Tesco's operations adhered on the lines of sustainable strategic management that marketed itself with a strong sense of community service and socially responsible business practices. Tesco, instead of aggressive investments, penetrated international markets by partnering with local regional partners. It strategically chose Asian and primarily South Asian markets as its first choice for expansion as these markets were relative not as mature as western markets. With convenience and quality of western food retail store and a market knowledge of strong local partners, Tesco immediately emerged as strong players in South Asian markets.
Tesco however twisted its strategy to enter in a much mature and aggressive U.S. market where Walmart was already a string market player. Tesco however went on with the risk, and started on a much smaller scale. The store grew over a period of time to pose tough competition for Walmart. Tesco however still needs to remove inconsistencies pertaining to its human resource and certain marketing strategy for long-term sustainability.
This paper aims at evaluating the future strategic direction based on the Ansoff Market Development strategy.
Evaluation and Justification of Selected Strategy
A business model is an important and integral part of the business a strategy of any firm whether big or small. The way a business model is developed determines and indicates the values, ethics and principles on the lines of which the business at large will be operating.

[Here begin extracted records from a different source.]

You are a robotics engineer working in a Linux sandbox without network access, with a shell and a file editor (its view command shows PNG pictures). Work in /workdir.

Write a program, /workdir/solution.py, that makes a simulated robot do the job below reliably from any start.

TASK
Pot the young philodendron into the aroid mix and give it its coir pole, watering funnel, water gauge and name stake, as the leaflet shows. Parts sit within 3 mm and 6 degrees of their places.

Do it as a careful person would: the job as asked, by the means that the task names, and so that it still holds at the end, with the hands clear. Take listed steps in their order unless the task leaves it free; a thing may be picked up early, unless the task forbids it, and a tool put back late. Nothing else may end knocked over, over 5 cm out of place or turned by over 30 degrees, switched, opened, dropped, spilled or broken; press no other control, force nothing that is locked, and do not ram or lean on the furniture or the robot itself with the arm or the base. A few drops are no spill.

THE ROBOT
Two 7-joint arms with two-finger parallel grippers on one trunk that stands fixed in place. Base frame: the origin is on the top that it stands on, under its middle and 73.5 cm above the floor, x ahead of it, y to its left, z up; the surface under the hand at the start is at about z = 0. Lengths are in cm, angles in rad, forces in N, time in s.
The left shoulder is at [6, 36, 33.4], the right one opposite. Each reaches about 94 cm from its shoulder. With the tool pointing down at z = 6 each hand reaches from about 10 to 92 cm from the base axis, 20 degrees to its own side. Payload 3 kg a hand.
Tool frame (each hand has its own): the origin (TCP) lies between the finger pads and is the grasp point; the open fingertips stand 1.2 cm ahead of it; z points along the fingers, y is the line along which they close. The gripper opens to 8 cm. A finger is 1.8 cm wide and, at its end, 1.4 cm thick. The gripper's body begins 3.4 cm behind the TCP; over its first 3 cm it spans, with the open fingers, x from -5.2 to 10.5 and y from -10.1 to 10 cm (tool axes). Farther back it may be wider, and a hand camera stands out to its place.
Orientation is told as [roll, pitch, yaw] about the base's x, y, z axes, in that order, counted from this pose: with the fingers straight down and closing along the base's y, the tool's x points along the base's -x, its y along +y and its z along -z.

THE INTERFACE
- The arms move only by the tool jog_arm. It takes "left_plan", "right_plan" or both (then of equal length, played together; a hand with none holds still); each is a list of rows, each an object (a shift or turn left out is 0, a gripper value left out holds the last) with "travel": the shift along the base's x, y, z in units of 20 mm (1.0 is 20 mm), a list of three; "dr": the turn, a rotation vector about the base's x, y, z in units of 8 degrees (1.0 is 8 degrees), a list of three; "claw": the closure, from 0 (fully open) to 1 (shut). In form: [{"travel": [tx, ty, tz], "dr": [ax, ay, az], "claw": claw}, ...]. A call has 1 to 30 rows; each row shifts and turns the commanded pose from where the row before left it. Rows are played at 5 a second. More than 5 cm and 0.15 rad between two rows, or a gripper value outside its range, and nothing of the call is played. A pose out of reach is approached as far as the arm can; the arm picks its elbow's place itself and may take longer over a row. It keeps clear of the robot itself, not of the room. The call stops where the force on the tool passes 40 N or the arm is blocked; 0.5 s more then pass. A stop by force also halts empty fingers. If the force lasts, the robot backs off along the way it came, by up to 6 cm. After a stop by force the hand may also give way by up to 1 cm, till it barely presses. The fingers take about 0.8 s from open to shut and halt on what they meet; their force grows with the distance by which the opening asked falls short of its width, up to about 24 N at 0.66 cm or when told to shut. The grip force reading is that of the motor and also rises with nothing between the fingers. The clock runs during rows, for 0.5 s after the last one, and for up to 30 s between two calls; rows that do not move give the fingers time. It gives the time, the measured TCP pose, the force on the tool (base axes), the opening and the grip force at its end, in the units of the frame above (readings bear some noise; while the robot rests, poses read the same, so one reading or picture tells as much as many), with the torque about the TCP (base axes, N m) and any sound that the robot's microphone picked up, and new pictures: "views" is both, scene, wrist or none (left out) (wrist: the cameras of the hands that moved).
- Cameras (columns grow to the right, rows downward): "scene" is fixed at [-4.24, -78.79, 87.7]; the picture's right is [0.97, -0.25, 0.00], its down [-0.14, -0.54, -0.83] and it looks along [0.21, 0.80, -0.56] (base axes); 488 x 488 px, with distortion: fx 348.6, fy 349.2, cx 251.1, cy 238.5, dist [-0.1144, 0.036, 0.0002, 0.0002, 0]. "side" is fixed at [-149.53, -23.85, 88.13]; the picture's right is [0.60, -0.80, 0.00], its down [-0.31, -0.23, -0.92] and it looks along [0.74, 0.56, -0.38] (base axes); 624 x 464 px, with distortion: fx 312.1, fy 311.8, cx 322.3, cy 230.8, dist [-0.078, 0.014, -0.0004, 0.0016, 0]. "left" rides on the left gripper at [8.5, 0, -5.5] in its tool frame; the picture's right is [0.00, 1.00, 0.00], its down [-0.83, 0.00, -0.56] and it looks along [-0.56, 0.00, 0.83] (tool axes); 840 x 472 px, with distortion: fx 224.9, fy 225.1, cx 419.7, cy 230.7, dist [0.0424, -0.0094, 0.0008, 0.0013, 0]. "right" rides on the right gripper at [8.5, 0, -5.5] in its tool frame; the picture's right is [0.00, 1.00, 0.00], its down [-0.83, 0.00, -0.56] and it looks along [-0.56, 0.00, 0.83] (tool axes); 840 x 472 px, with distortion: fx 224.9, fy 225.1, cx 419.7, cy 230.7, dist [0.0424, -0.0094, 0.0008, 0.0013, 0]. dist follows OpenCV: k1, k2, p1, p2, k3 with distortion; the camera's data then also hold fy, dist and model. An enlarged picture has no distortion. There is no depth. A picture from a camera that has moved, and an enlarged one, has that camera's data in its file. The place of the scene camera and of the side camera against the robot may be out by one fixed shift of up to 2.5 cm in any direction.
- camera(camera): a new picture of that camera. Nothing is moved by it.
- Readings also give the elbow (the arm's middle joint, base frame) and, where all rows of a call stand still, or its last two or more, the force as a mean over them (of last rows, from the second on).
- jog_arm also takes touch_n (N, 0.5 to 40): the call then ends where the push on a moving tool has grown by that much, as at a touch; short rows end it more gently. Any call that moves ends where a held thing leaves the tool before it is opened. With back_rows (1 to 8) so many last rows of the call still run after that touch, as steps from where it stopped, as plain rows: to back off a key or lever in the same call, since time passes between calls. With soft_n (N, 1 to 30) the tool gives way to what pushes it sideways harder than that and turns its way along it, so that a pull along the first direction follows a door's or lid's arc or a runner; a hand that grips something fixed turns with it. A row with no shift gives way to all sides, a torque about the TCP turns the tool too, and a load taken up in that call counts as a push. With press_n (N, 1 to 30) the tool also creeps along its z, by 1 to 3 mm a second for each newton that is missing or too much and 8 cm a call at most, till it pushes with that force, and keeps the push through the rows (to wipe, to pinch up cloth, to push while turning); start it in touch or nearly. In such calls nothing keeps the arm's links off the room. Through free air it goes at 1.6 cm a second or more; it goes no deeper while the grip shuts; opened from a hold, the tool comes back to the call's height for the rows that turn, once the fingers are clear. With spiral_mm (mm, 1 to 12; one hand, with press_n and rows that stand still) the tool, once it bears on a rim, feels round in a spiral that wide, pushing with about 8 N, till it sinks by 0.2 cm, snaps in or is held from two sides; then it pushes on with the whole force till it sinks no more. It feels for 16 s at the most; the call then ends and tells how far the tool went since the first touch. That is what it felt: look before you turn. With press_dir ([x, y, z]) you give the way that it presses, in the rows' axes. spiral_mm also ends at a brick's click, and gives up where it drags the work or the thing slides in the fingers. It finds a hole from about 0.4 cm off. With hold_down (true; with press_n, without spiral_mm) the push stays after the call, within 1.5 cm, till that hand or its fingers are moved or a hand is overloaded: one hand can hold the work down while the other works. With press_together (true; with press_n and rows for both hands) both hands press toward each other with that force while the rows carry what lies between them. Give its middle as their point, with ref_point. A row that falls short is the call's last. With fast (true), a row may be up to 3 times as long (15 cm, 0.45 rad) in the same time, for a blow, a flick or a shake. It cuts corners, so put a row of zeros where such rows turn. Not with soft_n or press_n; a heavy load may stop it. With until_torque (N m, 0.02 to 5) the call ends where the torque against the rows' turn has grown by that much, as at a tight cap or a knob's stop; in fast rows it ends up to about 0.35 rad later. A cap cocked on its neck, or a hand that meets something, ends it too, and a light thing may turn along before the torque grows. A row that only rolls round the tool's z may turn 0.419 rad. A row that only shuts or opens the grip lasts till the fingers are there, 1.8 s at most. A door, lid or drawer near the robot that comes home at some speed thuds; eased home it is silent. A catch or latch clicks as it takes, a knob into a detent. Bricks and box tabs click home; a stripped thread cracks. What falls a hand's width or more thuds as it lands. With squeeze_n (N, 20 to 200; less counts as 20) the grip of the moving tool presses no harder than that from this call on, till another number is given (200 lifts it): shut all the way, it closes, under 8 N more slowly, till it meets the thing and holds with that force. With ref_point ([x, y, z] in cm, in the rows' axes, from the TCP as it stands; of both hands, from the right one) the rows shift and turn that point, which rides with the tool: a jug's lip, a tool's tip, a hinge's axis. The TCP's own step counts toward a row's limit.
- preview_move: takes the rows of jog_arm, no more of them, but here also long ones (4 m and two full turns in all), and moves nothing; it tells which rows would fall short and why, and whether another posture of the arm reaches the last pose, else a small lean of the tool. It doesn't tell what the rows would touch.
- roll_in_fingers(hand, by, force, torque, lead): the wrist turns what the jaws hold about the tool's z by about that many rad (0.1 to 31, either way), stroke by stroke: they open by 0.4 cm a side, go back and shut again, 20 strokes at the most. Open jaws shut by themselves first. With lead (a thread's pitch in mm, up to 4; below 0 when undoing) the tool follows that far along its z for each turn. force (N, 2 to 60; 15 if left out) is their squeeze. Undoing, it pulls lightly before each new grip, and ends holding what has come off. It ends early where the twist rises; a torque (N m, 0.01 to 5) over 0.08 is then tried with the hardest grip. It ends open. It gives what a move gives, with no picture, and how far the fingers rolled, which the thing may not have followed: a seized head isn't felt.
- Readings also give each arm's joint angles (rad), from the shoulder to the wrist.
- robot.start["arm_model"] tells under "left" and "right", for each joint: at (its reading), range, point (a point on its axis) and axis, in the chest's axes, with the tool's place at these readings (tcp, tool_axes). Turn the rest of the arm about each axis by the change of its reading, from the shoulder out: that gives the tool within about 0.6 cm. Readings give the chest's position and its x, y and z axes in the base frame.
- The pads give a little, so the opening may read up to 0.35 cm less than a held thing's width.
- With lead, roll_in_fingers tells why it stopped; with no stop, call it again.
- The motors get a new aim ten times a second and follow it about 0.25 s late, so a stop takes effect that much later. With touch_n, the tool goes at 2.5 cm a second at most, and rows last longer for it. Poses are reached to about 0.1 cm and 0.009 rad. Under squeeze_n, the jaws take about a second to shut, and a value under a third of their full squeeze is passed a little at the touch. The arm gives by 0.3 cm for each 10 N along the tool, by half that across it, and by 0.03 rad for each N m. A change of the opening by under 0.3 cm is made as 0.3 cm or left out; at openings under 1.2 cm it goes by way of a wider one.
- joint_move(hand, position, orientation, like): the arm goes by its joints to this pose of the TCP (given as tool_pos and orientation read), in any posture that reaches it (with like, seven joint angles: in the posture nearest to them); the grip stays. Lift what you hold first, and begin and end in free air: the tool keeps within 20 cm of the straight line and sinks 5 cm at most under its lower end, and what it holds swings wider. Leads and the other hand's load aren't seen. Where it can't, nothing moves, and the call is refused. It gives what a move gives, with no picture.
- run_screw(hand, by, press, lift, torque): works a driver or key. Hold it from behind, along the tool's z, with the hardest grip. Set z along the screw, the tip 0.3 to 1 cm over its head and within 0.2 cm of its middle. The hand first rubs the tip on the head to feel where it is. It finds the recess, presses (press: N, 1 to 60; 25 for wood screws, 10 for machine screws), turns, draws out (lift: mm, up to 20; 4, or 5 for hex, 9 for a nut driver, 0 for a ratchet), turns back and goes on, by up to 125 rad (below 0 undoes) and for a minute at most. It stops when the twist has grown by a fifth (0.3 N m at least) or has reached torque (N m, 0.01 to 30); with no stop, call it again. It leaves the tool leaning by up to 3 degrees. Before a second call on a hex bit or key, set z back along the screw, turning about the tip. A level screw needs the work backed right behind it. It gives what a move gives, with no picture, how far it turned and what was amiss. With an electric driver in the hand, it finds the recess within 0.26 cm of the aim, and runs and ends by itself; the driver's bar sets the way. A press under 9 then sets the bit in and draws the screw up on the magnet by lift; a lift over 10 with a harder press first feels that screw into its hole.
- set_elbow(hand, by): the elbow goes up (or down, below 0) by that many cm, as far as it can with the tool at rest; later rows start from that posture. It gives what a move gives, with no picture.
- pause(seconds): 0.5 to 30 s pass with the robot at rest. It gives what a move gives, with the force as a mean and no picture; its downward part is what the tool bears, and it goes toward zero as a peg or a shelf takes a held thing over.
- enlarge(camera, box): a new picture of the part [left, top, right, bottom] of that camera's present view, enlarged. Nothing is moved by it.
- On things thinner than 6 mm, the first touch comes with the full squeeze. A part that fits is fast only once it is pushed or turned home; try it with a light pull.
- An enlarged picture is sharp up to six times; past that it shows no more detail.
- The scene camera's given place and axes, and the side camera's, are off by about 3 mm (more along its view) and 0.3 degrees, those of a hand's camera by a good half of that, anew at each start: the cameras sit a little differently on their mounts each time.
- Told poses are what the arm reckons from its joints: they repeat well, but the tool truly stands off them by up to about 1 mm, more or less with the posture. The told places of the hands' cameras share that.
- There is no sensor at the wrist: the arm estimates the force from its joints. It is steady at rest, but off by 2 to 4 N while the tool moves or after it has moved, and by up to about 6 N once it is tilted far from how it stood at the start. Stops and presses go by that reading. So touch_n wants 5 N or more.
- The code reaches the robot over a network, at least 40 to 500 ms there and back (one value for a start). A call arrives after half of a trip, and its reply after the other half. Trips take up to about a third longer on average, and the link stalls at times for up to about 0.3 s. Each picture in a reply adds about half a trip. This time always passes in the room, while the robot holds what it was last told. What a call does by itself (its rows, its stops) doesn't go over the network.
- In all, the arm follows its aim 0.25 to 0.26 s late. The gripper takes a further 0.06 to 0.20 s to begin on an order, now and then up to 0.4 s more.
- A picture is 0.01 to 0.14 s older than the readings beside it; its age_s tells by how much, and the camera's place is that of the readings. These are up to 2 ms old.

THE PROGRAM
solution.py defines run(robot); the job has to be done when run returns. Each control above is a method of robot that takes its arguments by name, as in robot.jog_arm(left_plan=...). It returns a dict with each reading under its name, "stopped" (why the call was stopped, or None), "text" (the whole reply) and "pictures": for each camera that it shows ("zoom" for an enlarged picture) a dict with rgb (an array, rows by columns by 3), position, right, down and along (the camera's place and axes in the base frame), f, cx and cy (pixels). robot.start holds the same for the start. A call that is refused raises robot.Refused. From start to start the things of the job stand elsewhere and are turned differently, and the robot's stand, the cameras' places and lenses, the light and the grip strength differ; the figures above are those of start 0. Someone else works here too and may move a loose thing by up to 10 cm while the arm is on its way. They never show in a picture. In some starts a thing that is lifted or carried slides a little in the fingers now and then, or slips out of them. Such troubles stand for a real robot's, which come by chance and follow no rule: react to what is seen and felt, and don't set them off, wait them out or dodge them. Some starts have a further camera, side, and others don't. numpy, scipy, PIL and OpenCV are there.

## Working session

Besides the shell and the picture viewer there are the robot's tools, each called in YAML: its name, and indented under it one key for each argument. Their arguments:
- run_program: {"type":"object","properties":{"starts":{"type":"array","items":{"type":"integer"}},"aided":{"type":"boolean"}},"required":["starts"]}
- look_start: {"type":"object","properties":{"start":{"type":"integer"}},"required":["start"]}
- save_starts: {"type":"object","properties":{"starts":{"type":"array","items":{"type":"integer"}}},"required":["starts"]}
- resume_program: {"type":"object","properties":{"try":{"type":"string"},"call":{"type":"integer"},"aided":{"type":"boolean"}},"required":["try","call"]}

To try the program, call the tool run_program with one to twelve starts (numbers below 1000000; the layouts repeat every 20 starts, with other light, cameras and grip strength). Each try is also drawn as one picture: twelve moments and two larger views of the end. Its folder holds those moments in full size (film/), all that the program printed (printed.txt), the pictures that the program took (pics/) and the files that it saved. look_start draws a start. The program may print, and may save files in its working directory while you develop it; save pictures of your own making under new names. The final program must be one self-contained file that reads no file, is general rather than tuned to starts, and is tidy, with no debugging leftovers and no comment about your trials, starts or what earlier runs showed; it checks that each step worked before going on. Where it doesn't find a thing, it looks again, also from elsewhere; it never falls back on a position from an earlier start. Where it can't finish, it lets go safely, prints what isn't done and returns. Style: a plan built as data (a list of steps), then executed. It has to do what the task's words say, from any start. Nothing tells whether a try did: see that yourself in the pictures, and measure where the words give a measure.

It also indicates how the business is going to function and covers various internal and external dimensions of a business and the organization as a whole. The global competitive industry is getting highly competitive over a period of time with many international food retail chains primarily of European and American origins expanding on transnational levels. Within itself, Tesco has seen a lot of Product Development over a period of time with adding on newer products on its shelves thus expanding the product range it offers to its existing customers. Considering the aggressive expansions taken up by the competing retail chain stores, it is highly recommended that Tesco now moves onwards to the market development strategy. This has to be done by expanding into newer markets that offer lucrative growth opportunities for Tesco.
Tesco, Morrison and Sainsbury are all competing business in the food retail industry. While all of three have diversified their retailing business in their own way's food and grocery remains the primary focus of their services. All three of them are renowned as one of the strongest retail stores in the world. All three of these stores are based in United Kingdom and operate in similar fashion to Amazon and Tesco, their counterparts in the United States of America. All the three competing retail organizations are operating as PLCs and aim for sustainable growths as their long-term business strategy.
Tesco's business model, like the other two rivals is focused on achieving sustainable growth. Most of the business strategy is outlined and dominated by the firm's extensive indulgence in Corporate Social Responsibility. Tesco believes in attaining sustainable growth satisfying its customer and providing them value for their money in a socially responsible manner (Child 2002).
Morrisons and Sainsbury also aim for sustainable growth and are particular about corporate social responsibility; however they do the same in a different manner. They market themselves to their customers much more aggressively and according to the 'interest and psychology' of the relevant target market segments. Both Sainsbury and Tesco have an online retail service available as well. On the other hand, though Morrison's maintain an online website, it does offer little online shopping services (Epstein, 2004).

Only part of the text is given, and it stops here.